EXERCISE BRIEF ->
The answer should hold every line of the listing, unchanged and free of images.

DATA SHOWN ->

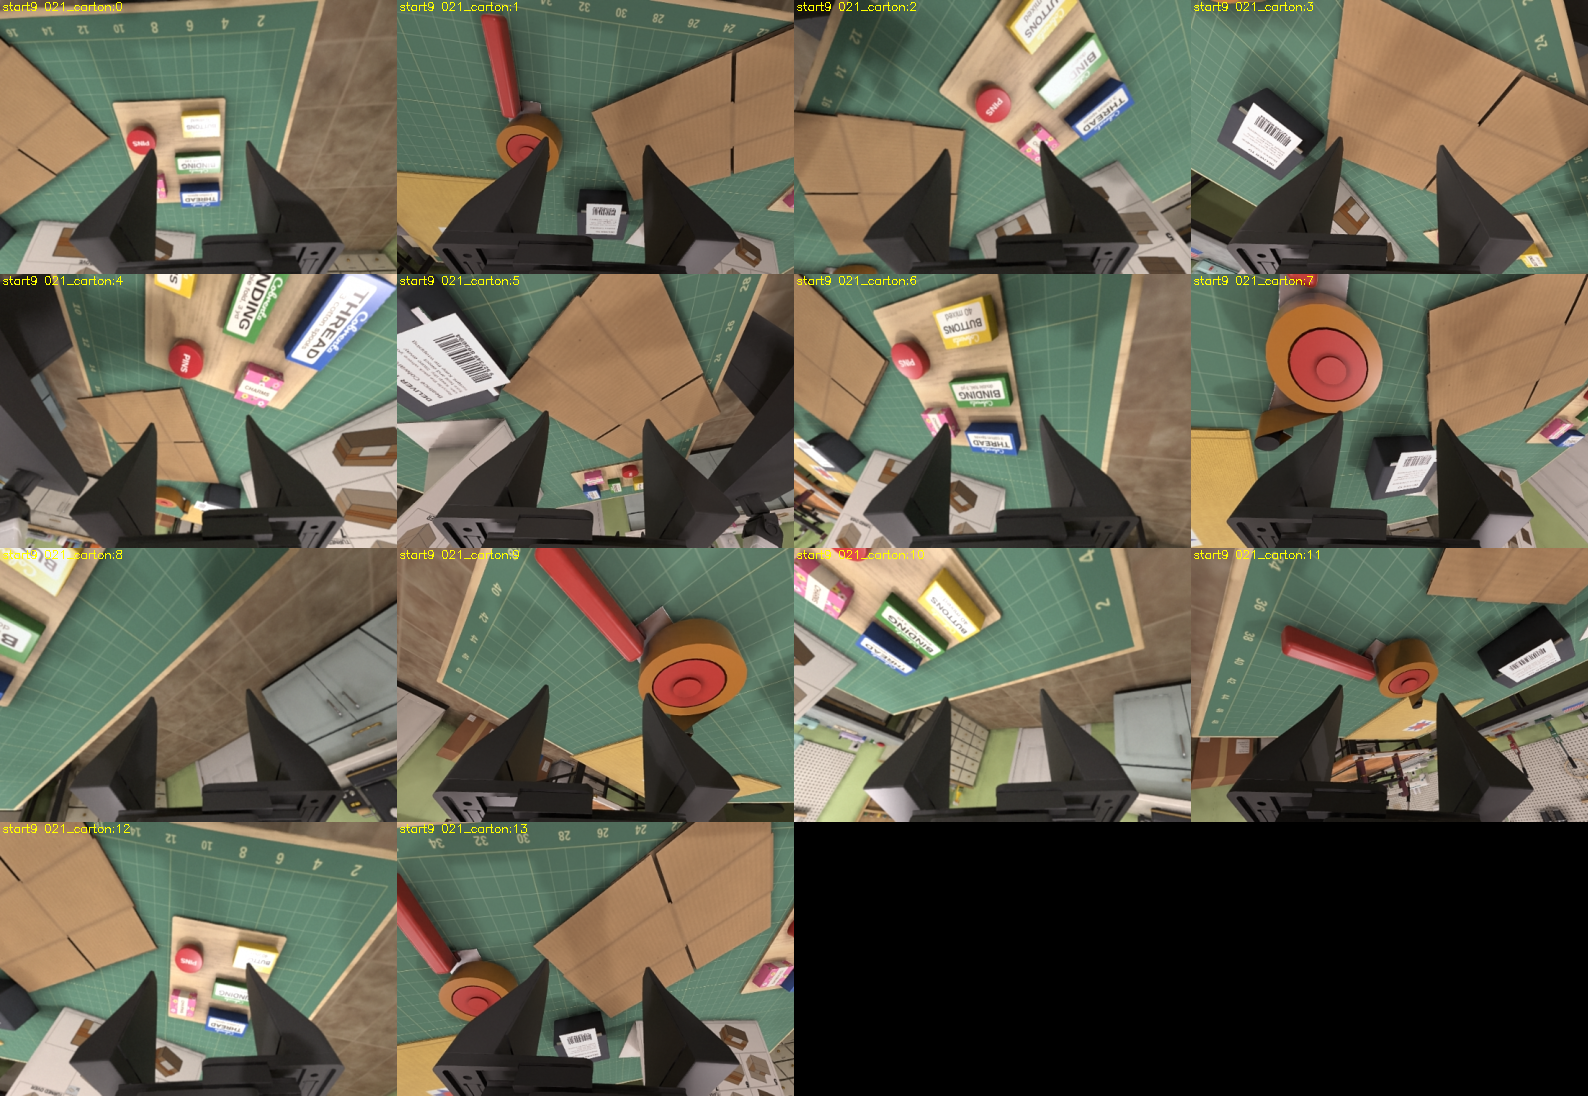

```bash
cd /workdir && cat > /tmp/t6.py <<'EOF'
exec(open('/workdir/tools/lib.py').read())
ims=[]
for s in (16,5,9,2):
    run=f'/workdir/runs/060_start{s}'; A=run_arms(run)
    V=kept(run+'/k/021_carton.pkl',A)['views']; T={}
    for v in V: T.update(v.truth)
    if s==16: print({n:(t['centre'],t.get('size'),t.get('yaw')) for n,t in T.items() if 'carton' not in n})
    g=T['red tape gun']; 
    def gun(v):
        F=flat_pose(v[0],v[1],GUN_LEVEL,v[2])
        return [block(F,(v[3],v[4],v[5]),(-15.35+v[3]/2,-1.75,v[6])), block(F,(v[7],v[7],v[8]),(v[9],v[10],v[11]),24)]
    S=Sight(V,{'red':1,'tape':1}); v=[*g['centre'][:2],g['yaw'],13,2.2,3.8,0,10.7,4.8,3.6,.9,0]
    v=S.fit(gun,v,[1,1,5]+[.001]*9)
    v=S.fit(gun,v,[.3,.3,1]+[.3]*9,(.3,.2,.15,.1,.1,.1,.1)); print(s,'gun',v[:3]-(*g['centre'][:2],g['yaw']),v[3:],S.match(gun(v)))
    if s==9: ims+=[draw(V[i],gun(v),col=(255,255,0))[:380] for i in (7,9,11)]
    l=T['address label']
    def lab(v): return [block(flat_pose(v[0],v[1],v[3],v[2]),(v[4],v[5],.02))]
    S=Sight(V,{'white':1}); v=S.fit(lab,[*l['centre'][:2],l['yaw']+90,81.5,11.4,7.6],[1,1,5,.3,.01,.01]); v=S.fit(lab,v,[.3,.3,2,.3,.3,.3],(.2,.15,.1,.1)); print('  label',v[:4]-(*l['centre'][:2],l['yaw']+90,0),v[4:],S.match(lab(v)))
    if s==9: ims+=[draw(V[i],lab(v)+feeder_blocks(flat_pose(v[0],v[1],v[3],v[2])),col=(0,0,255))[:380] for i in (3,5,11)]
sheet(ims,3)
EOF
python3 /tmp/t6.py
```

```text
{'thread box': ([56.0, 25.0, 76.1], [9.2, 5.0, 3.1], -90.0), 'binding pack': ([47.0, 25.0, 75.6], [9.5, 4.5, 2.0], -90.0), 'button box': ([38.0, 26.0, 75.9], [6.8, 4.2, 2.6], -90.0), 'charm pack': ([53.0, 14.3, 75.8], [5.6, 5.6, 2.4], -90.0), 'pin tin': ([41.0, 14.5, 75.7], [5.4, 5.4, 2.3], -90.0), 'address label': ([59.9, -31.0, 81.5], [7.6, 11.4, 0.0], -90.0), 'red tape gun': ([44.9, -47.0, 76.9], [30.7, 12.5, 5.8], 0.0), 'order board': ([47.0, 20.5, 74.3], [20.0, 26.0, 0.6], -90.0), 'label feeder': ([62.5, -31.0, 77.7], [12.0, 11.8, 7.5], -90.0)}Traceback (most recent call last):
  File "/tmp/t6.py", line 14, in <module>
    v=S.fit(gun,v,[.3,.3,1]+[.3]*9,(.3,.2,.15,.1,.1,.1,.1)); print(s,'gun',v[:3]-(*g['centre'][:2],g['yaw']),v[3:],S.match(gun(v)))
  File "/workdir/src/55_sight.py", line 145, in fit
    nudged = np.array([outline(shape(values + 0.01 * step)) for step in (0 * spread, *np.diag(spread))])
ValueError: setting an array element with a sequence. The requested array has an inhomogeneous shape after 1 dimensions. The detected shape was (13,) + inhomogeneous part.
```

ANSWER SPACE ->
```bash
cd /workdir && cat > /tmp/t6.py <<'EOF'
exec(open('/workdir/tools/lib.py').read())
ims=[]
for s in (16,5,9,2):
    run=f'/workdir/runs/060_start{s}'; A=run_arms(run)
    V=kept(run+'/k/021_carton.pkl',A)['views']; T={}
    for v in V: T.update(v.truth)
    if s==16: print({n:(t['centre'],t.get('size'),t.get('yaw')) for n,t in T.items() if 'carton' not in n})
    g=T['red tape gun']; 
    def gun(v):
        F=flat_pose(v[0],v[1],GUN_LEVEL,v[2])
        return [block(F,(v[3],v[4],v[5]),(-15.35+v[3]/2,-1.75,v[6])), block(F,(v[7],v[7],v[8]),(v[9],v[10],v[11]),24)]
    S=Sight(V,{'red':1,'tape':1}); v=[*g['centre'][:2],g['yaw'],13,2.2,3.8,0,10.7,4.8,3.6,.9,0]
    v=S.fit(gun,v,[1,1,5]+[.001]*9)
    v=S.fit(gun,v,[.3,.3,1]+[.3]*9,(.3,.2,.15,.1,.1,.1,.1)); print(s,'gun',v[:3]-(*g['centre'][:2],g['yaw']),v[3:],S.match(gun(v)))
    if s==9: ims+=[draw(V[i],gun(v),col=(255,255,0))[:380] for i in (7,9,11)]
    l=T['address label']
    def lab(v): return [block(flat_pose(v[0],v[1],v[3],v[2]),(v[4],v[5],.02))]
    S=Sight(V,{'white':1}); v=S.fit(lab,[*l['centre'][:2],l['yaw']+90,81.5,11.4,7.6],[1,1,5,.3,.01,.01]); v=S.fit(lab,v,[.3,.3,2,.3,.3,.3],(.2,.15,.1,.1)); print('  label',v[:4]-(*l['centre'][:2],l['yaw']+90,0),v[4:],S.match(lab(v)))
    if s==9: ims+=[draw(V[i],lab(v)+feeder_blocks(flat_pose(v[0],v[1],v[3],v[2])),col=(0,0,255))[:380] for i in (3,5,11)]
sheet(ims,3)
EOF
python3 /tmp/t6.py
```

```text
{'thread box': ([56.0, 25.0, 76.1], [9.2, 5.0, 3.1], -90.0), 'binding pack': ([47.0, 25.0, 75.6], [9.5, 4.5, 2.0], -90.0), 'button box': ([38.0, 26.0, 75.9], [6.8, 4.2, 2.6], -90.0), 'charm pack': ([53.0, 14.3, 75.8], [5.6, 5.6, 2.4], -90.0), 'pin tin': ([41.0, 14.5, 75.7], [5.4, 5.4, 2.3], -90.0), 'address label': ([59.9, -31.0, 81.5], [7.6, 11.4, 0.0], -90.0), 'red tape gun': ([44.9, -47.0, 76.9], [30.7, 12.5, 5.8], 0.0), 'order board': ([47.0, 20.5, 74.3], [20.0, 26.0, 0.6], -90.0), 'label feeder': ([62.5, -31.0, 77.7], [12.0, 11.8, 7.5], -90.0)}Traceback (most recent call last):
  File "/tmp/t6.py", line 14, in <module>
    v=S.fit(gun,v,[.3,.3,1]+[.3]*9,(.3,.2,.15,.1,.1,.1,.1)); print(s,'gun',v[:3]-(*g['centre'][:2],g['yaw']),v[3:],S.match(gun(v)))
  File "/workdir/src/55_sight.py", line 145, in fit
    nudged = np.array([outline(shape(values + 0.01 * step)) for step in (0 * spread, *np.diag(spread))])
ValueError: setting an array element with a sequence. The requested array has an inhomogeneous shape after 1 dimensions. The detected shape was (13,) + inhomogeneous part.
```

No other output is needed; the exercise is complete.